At the same time, fake combat videos made with games like Arma 3 circulated as if they were real. The legend of the "Ghost of Kyiv," a supposed pilot who had allegedly shot down several Russian aircraft, spread widely before being acknowledged as most likely fictional. Propaganda worked on both sides... and inaugurated an era in which distinguishing information from entertainment became nearly impossible.
Analysts already have a name for what we are living through... "slopaganda." The term combines "slop," the word for low-quality content generated by artificial intelligence, with "propaganda." Information warfare specialists say this is the new reality of modern conflicts. Generative artificial intelligence has driven the cost of producing propaganda down to nearly zero. What once required teams of translators, editors, and camera operators can now be done by a handful of people with access to AI tools.
The greatest risk does not lie in any single piece of disinformation. It lies in the ability to flood the information environment with so many distorted versions of reality that the very idea of shared truth dissolves. Researchers at the Centre for Cyberdiplomacy described the Iran conflict scenario as "the most extensive demonstration to date of what AI-enabled slopaganda can do at operational scale in a real conflict." Production is so fast that propaganda videos about the ceasefire were published before the official announcements.

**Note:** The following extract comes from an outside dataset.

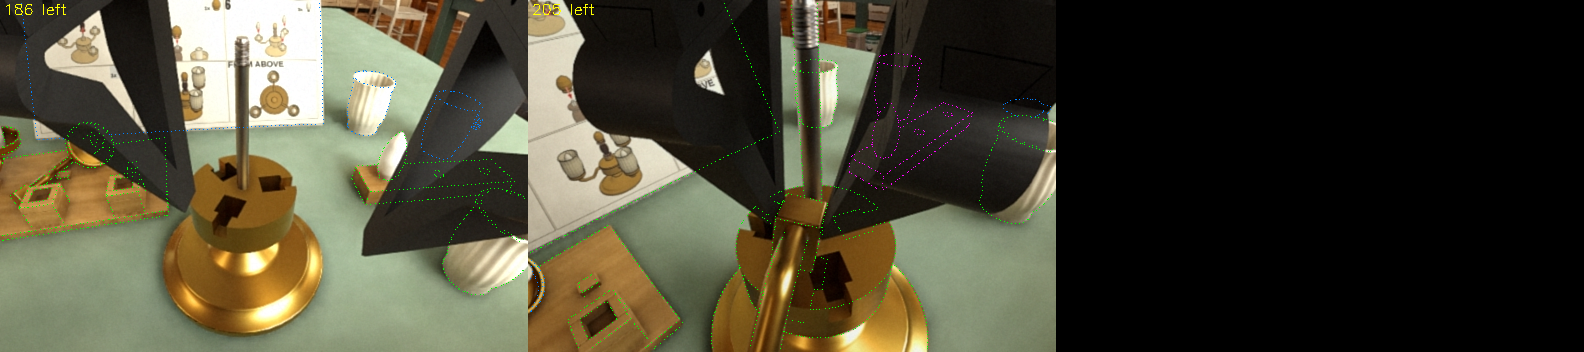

There is also what experts call "context collapse." A meme created as a provocation or a joke escapes the environment where it was made and begins circulating in other contexts... where it can be interpreted as serious information. The result is doubly corrosive... it undermines trust not only in what is false but also in what is true.
The emerging picture has implications for anyone who consumes information online... which is to say, virtually everyone.
First scenario... if this trend solidifies, and all signs suggest it will, we will need to develop a kind of "meme literacy." Just as we learned to distrust emails asking for banking details, we will need to learn to look at a viral war video and ask... who made this, why, and what do they want me to feel when I watch it?
Second scenario... for those who invest, run businesses, or make decisions based on international news, slopaganda adds a layer of noise that makes it harder to separate what is actually happening from what is fabricated narrative. Oil prices, trade routes, diplomatic tensions... all of these are affected by public perceptions that can now be shaped by a Lego video with seven million views. Diversifying information sources is no longer optional... it is a necessity.
Third scenario... as citizens, we need to recognize that we are all inside the game, whether we want to be or not. Every time we share a war meme without verifying its origin, we become part of the propaganda distribution chain. This does not mean we should stop consuming content... it means consuming with greater attention, cross-referencing sources, and resisting the urge to react emotionally before thinking critically.
Finally, it is worth remembering that behind every viral meme about this war, there are thousands of real people suffering real consequences. American Senator Tammy Duckworth, an Iraq War veteran who was wounded in combat, responded to the White House videos with a direct statement... "war is not a video game." The gamification and memefication of conflict may be effective... but the cost of turning death into entertainment is something we are only beginning to understand.